Italy was an excellent role model for the world of how Social Distancing, wearing masks, and strict testing to deter the 2nd wave. Was there something amiss?
ROME – If you’re going to watch the news about Italy right now, you might be forgiven for thinking you are getting replays from a couple of months back.
Pictures of Coronavirus-Only units, field hospitals being built, drained medics, and caskets are again ruling headlines as Italy comes to grips with a deadly second wave of COVID-19.
Just last week, the death toll topped 125 in 24 hours for the first time since May when this country was still under a draconian lockdown and seen as a harbinger of what was to come.
What’s unusually troubling about the return of Coronavirus in Italy is that the country has done everything in its entirety experts like Dr Anthony Fauci have been advising. Face masks in public places have been mandatory for months, social distancing is strongly enforced, nightclubs have never reopened, and sporting arenas are at less than a third of capacity. Children who are back at school are tested continuously and strictly social-distanced, and yet, the second wave seems completely unstoppable.
While ruling out another full lockdown, Italian health officials are instead urging people to limit their movements, even as concern grows that by keeping them at their homes, they are inadvertently encouraging private parties where the spread seems to be the worst at the moment. Italy’s health ministry released data this week showing that 80.3 percent of the new infections “occur at home” while only 4.2 percent come from recreational activities and schools.
Just last week, Italy logged 15,199 new infections. That’s nearly three times as many as the worst day of the pandemic last March and a per capita rate that would be the equivalent of 90,000 new cases in a single day in the U.S., a level that has not yet been reached.
And it is only becoming worse. “Certain metropolitan areas like Milan, Naples, and Rome are already out of control in terms of containing the pandemic,” Walter Ricciardi, an infectious-diseases specialist who advises the Italian government and holds the same position in Italy as Fauci does in the U.S., said at a conference just recently.
“Their numbers are too high to be contained by the traditional method of tracing and testing. And as previous epidemics teach us, when you can’t contain you have to mitigate, namely you have to block movement.”
To some extent, the increase in cases is also tied to Italy’s aggressive testing scheme, which has paved the way for easy, fast diagnostics at all airports and in private clinics in addition to state-run drive-in facilities.

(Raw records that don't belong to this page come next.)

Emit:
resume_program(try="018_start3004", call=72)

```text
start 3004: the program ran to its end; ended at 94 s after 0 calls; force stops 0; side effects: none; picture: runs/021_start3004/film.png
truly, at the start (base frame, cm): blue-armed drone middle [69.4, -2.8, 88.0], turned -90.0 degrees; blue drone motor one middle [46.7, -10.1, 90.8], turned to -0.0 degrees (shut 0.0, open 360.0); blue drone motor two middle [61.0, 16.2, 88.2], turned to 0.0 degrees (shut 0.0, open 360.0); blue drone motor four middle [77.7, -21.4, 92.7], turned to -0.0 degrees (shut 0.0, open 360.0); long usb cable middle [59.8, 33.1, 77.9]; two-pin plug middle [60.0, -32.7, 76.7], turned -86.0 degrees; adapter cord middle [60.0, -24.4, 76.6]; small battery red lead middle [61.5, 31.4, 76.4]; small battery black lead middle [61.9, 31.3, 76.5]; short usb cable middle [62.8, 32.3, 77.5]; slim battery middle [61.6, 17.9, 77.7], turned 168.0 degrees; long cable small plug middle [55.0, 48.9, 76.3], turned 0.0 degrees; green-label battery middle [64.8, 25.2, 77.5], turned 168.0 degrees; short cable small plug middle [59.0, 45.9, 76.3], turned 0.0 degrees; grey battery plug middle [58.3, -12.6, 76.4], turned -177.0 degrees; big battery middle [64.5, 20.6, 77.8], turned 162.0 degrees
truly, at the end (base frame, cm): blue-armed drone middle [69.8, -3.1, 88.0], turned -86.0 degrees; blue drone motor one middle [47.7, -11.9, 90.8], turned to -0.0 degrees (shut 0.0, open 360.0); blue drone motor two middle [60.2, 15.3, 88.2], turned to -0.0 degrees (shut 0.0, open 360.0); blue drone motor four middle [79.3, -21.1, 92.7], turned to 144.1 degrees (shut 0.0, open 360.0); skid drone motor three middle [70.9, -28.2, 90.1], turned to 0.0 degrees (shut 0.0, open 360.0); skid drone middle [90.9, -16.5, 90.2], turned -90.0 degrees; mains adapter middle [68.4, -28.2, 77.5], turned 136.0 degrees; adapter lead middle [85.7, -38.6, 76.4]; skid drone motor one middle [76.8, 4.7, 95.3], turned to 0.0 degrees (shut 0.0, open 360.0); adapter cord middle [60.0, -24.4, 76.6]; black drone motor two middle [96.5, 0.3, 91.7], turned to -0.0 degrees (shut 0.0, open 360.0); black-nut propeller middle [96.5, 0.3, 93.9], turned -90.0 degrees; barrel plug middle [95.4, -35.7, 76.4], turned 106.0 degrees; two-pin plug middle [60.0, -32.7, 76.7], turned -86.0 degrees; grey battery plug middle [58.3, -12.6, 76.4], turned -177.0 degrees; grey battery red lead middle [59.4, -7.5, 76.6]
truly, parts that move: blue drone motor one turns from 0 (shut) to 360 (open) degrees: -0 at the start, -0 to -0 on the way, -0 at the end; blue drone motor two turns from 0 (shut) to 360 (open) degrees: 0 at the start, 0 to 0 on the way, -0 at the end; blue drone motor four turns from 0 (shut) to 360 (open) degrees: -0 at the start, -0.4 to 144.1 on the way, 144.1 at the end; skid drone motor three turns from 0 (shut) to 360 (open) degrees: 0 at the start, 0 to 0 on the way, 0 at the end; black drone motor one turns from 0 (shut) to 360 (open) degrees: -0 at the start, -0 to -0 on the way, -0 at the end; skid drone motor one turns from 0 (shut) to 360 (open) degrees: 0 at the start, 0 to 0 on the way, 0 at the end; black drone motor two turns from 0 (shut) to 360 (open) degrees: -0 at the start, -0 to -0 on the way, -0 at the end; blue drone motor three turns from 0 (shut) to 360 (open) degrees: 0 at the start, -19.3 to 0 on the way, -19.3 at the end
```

Personal technicians also make house calls for around $75 to conduct tests in the privacy of homes, which has also contributed to the higher number of cases. On Wednesday, nearly 180,000 tests were reported, which is a record here for 24 hours.
But officials are anxious still that despite all the best efforts to contain the spread, it cannot be stopped. The government’s experts insist that the rate of contagion among schoolchildren is not the driving factor, but young people who feel confident they won’t get very sick and insist on gathering socially may be.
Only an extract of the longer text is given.